Decía Cervantes que el oficio de las letras da más infortunios que alegrías; en algo tenía razón seguramente. Pero no hay duda que es una de las fuentes de felicidad, como lo es el amor, como lo es el mar, como los son los perros, las flores y ciertos atardeceres que presagian la titilante infinitud de las noches. Gracias a la literatura tuve el privilegio de conocer a Susana Cabrera, escritora, amiga y símbolo de un gesto cultural que conforma parte de lo más sincero y noble de nuestro patrimonio nacional.
Le debo a Marta Montaner –a cuya memoria rindo homenaje– y a su hermana Susana haberme puesto en contacto con esta escritora que supo levantar desde la inmediatez de su imantado entorno de historias y misterios de Tacuarembó aquello de universal y de inmortal que hay en los paisajes, en las palabras y recuerdos de personas y hechos de un mundo que de otro modo hubieran sido atravesados por la indiferencia o el olvido. Susana convirtió en certera literatura la historia que no debió perderse, reconstruyó con la cercanía de la fábula lo que José Hernández llama las cosas del tiempo, ese perderse fecundo en los encuentros que el corazón y la curiosidad y la conciencia van tejiendo para dotar de sentido y continuidad los pasados reales y posibles con los que se forjan la identidad de los pueblos.

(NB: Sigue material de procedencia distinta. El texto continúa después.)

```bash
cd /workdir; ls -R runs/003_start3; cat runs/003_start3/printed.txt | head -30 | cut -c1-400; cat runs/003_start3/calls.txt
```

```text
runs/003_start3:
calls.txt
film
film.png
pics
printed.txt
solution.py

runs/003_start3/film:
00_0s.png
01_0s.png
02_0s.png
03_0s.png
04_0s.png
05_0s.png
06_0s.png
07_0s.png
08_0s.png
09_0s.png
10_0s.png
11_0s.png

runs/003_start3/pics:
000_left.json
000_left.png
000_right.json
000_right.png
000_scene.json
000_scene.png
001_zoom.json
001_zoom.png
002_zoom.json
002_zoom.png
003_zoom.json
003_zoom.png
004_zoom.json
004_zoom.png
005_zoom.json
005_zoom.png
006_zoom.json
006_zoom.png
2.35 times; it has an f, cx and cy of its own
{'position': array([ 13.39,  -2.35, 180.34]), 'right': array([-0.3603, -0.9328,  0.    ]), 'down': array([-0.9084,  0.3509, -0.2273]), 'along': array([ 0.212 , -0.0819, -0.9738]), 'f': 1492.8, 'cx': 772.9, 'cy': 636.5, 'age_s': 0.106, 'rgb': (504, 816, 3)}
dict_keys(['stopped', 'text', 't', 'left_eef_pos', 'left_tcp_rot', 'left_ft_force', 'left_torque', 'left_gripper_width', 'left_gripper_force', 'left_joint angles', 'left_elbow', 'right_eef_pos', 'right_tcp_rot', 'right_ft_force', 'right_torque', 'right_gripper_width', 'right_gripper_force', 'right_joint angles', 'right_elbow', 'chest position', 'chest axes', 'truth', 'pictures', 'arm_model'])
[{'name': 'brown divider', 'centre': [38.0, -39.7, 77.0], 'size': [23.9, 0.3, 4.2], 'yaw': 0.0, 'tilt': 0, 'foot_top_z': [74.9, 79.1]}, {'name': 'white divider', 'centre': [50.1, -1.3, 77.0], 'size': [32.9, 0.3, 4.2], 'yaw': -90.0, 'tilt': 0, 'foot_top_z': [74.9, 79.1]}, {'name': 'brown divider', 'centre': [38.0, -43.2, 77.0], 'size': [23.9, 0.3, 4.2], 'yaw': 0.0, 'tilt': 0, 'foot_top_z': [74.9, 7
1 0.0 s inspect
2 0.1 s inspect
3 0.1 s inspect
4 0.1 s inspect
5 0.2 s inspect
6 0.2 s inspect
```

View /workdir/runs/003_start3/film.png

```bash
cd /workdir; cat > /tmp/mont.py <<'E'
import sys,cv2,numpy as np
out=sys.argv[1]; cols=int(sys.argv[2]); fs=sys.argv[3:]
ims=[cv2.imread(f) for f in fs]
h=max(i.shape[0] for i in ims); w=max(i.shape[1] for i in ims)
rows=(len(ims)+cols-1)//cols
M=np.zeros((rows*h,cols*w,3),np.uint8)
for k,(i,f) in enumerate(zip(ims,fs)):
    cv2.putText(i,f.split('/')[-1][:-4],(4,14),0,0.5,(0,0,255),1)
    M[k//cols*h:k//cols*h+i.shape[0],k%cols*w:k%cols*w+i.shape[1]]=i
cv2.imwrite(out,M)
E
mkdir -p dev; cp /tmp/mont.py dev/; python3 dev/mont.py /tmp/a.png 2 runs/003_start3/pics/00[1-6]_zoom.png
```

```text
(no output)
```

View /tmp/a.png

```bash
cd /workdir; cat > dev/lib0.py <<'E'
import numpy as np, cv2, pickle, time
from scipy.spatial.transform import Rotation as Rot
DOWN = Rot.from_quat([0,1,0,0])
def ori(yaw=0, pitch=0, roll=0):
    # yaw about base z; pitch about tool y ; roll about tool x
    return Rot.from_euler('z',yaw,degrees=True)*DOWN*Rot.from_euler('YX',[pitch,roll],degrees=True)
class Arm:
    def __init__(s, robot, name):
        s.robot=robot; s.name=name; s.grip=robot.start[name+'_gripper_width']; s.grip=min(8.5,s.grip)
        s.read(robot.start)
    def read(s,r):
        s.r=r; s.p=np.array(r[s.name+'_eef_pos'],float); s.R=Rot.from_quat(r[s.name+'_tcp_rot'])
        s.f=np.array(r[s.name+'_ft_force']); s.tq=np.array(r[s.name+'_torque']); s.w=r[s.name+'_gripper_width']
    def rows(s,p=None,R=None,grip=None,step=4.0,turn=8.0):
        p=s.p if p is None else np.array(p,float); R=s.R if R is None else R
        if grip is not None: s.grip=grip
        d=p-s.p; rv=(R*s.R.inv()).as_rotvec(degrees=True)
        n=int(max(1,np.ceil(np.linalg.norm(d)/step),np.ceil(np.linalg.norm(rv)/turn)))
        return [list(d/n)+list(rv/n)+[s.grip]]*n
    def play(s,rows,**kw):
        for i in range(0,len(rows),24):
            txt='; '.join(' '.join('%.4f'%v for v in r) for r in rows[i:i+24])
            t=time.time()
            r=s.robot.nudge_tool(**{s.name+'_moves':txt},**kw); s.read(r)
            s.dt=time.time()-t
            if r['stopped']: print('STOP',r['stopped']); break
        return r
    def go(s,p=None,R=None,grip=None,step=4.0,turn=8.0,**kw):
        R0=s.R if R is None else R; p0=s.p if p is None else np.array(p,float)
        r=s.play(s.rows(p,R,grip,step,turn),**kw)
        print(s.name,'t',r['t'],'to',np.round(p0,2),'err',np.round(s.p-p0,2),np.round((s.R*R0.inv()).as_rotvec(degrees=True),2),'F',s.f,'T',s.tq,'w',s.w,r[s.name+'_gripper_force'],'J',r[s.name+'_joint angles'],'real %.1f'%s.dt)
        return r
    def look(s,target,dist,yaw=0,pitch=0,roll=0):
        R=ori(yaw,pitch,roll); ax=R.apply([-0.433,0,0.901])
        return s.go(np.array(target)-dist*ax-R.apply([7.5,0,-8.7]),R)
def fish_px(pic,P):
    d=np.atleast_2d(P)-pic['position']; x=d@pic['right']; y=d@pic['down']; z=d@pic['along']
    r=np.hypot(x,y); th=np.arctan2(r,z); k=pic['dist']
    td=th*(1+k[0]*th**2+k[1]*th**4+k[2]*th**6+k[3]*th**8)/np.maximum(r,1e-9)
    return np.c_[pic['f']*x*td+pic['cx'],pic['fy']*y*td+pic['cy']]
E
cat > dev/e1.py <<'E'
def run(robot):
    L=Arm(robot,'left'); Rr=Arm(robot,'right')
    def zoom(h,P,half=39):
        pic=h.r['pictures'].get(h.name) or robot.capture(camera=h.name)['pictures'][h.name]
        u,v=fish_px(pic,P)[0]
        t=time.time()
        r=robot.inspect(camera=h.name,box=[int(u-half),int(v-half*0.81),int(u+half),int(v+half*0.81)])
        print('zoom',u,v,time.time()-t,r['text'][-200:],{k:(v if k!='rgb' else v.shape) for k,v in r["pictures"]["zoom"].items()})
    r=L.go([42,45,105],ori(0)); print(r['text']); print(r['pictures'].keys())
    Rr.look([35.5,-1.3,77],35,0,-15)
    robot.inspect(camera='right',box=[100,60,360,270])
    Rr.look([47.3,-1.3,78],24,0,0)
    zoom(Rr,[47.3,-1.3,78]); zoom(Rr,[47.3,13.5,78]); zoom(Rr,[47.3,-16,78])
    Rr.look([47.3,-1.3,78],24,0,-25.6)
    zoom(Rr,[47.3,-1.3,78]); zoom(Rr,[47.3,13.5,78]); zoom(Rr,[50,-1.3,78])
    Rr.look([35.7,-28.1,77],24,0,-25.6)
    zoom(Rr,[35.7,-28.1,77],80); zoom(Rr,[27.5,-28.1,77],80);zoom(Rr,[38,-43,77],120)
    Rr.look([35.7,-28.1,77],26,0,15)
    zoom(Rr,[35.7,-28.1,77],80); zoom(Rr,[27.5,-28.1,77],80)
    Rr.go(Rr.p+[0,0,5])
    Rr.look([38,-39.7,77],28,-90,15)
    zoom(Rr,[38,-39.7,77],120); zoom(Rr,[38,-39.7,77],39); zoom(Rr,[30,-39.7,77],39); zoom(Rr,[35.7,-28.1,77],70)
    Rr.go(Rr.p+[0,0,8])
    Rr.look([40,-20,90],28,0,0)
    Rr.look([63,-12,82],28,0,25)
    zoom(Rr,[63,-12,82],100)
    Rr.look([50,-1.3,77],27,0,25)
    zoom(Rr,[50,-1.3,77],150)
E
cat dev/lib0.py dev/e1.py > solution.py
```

Susana honró con su bonhomía, con sus aportes precisos y originales, con su cálido y fresco sentido del humor, varios de mis cursos. La recuerdo indignada ante la vehemente y fatal obstinación del rey Lear despreciando a su hija más amada y más fiel, divertida con las réplicas veloces e ingeniosas de la Beatriz de “Mucho ruido y pocas nueces”, asombrada ante el control de las referencias hipertextuales de Virginia Woolf en “Orlando”, sonriente siempre y fascinada al tratar con las íntimas analogías entre “El Aleph” y el canto último de la Comedia de Dante.
Cuando publicó su excelente obra que tiene como centro a Gardel y como base la hipótesis de la filiación uruguaya y concretamente de Tacuarembó, me la regaló con las siguientes palabras: “Ya sé que para vos es francés, pero probá a escucharlo desde aquí”. Realmente me conmovió. Semanas más tarde, en el curso de Historia de la Música (ese año tocaba la música vocal), ya nos encontrábamos recorriendo las incidencias del canto llano, el trabajo sobre la polifonía en la escuela de Notre Dame, Monteverdi, Doménico Scarlatti, Haendel con sus exigencias de registro. Avanzar por las varias épocas y estilos en la apreciación de las formas vocales nos trajo previsiblemente al siglo XX y anuncié que iba a presentar voces de cantantes populares, no de bel canto. Todavía me parece verla cierta inclemente tarde de julio, sirviéndose un café y levantando las cejas con esa provocativa sonrisa con la que se anticipaba a los mejores encuentros y que era la delicia de todos los asistentes: “Supongo que en el repertorio no faltará el jazz, el tango, la canción francesa…”. La broma era casi privada; le respondí: “Sí, en la chanson française incluyo a Jean Sablon, Charles Trenet, Maurice Chevalier, George Brassens, Yves Montand… y a Charles Romuald Gardes…”. Y con esa velocidad de la inteligencia que todo lo ve y todo lo sintetiza en un instante, me replicó: “Qué buena idea, me parece muy interesante; pero cuando te toque el capítulo uruguayo no te olvides de Gardel, porque eso de dar una clase de historia de la voz y dejar a Gardel afuera es toda una injusticia, ¿no te parece?”.
Así era Susana. Nunca dejaré de agradecer su amistad.